Uber Didenda Rp5 Triliun di Belanda karena Mengirim Data Pribadi Pengemudi ke AS

JAKARTA - Platform ride-hailing Uber didenda sebesar 290 juta euro (sekitar Rp5 triliun) di Belanda karena mengirim data pribadi pengemudi taksi Eropa ke Amerika Serikat. Hal ini  melanggar peraturan Uni Eropa (UE), seperti diumumkan oleh otoritas pengawas perlindungan data Belanda, DPA, pada  Senin, 16 Agustus.

"Keputusan yang cacat dan denda luar biasa ini benar-benar tidak adil," kata juru bicara Uber, Caspar Nixon, dalam sebuah email kepada Reuters.

Nixon menjelaskan bahwa proses transfer data lintas batas Uber sesuai dengan Peraturan Perlindungan Data Umum (GDPR) selama tiga tahun masa ketidakpastian besar antara UE dan AS, dan menambahkan bahwa perusahaan akan mengajukan banding dan yakin bahwa "akal sehat akan menang."

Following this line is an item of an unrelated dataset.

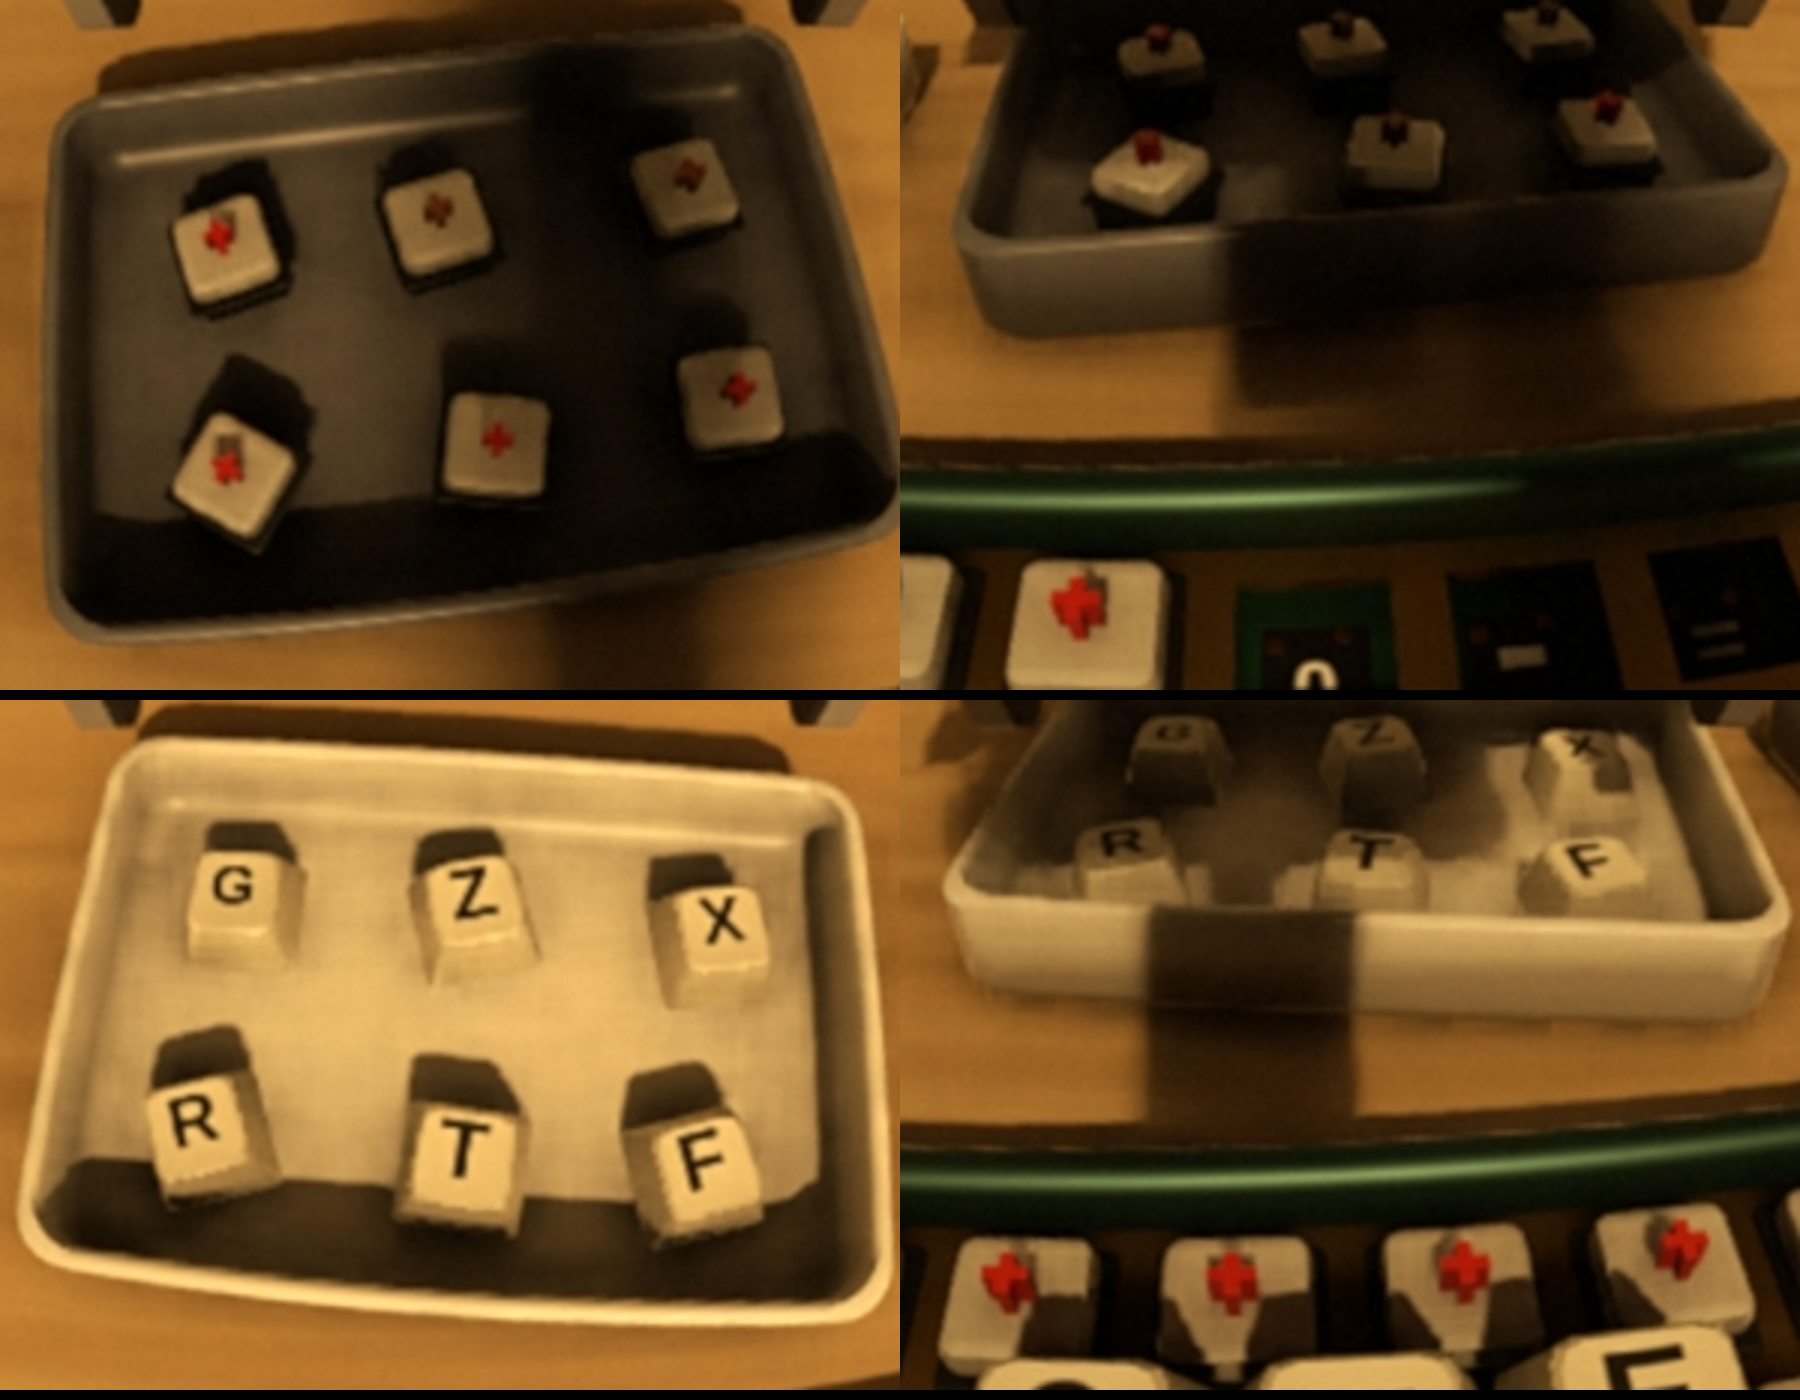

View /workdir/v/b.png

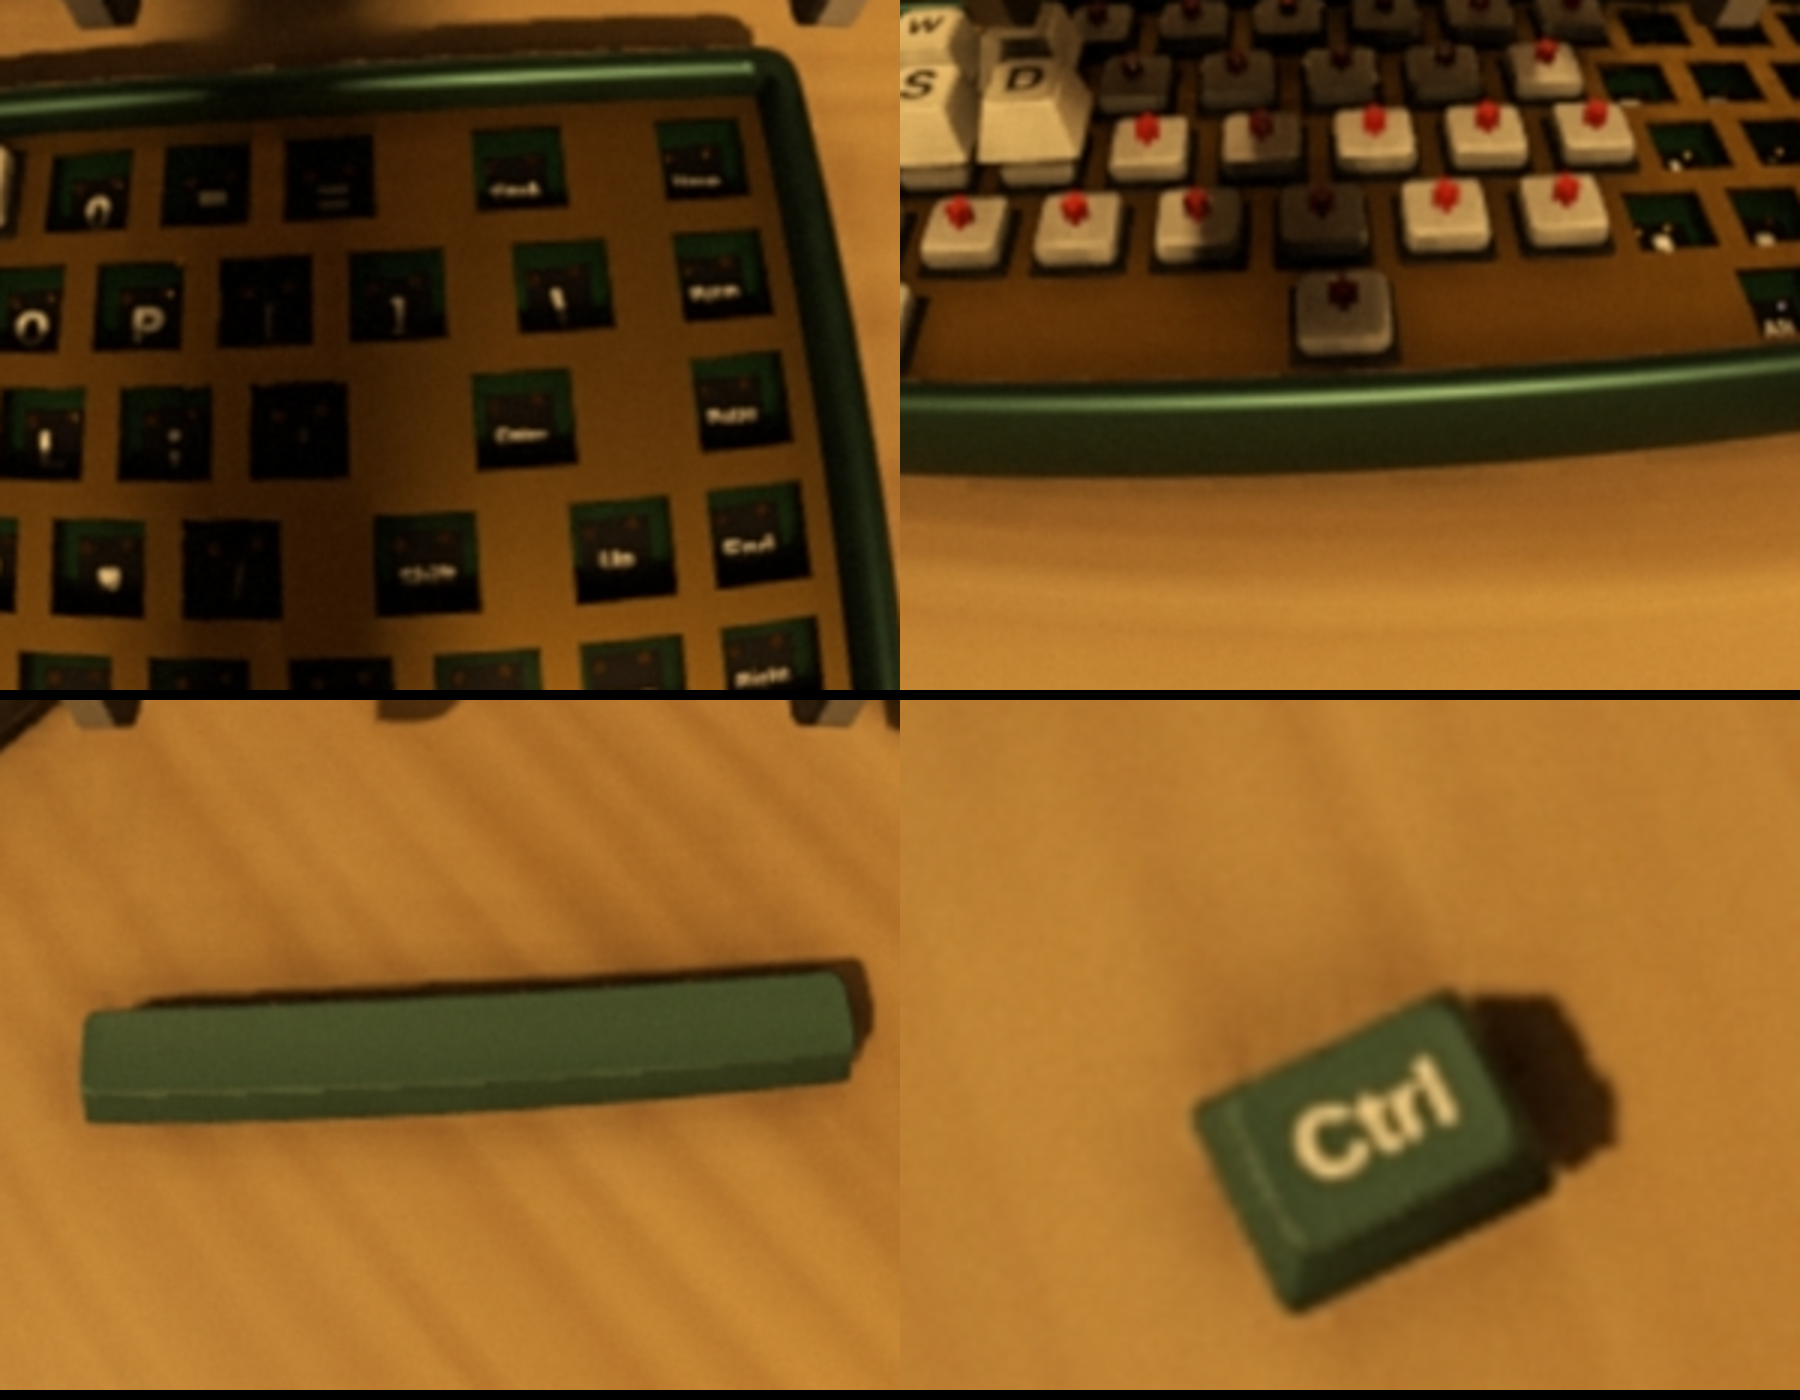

DPA menyatakan bahwa Uber mengirimkan data pribadi ke Amerika Serikat tanpa melindungi data tersebut dengan semestinya, yang menurut mereka merupakan pelanggaran serius terhadap GDPR.

Uber dapat mengajukan banding atas keputusan ini dengan DPA, dan jika tidak berhasil, mereka dapat membawa kasus ini ke pengadilan Belanda. Proses banding diperkirakan akan memakan waktu sekitar empat tahun dan denda tersebut ditangguhkan sampai semua upaya hukum selesai, menurut DPA.

Investigasi ini dipicu oleh keluhan yang diajukan oleh organisasi hak asasi manusia Prancis atas nama lebih dari 170 pengemudi taksi di Prancis kepada otoritas perlindungan data negara tersebut. Namun, karena Uber memiliki kantor pusat di Eropa yang berlokasi di Belanda, kasus tersebut diteruskan ke DPA.

Regulator nasional perlindungan data Prancis, CNIL, dalam pernyataan terpisah mengatakan bahwa pihaknya telah bekerja sama dengan DPA dalam kasus ini.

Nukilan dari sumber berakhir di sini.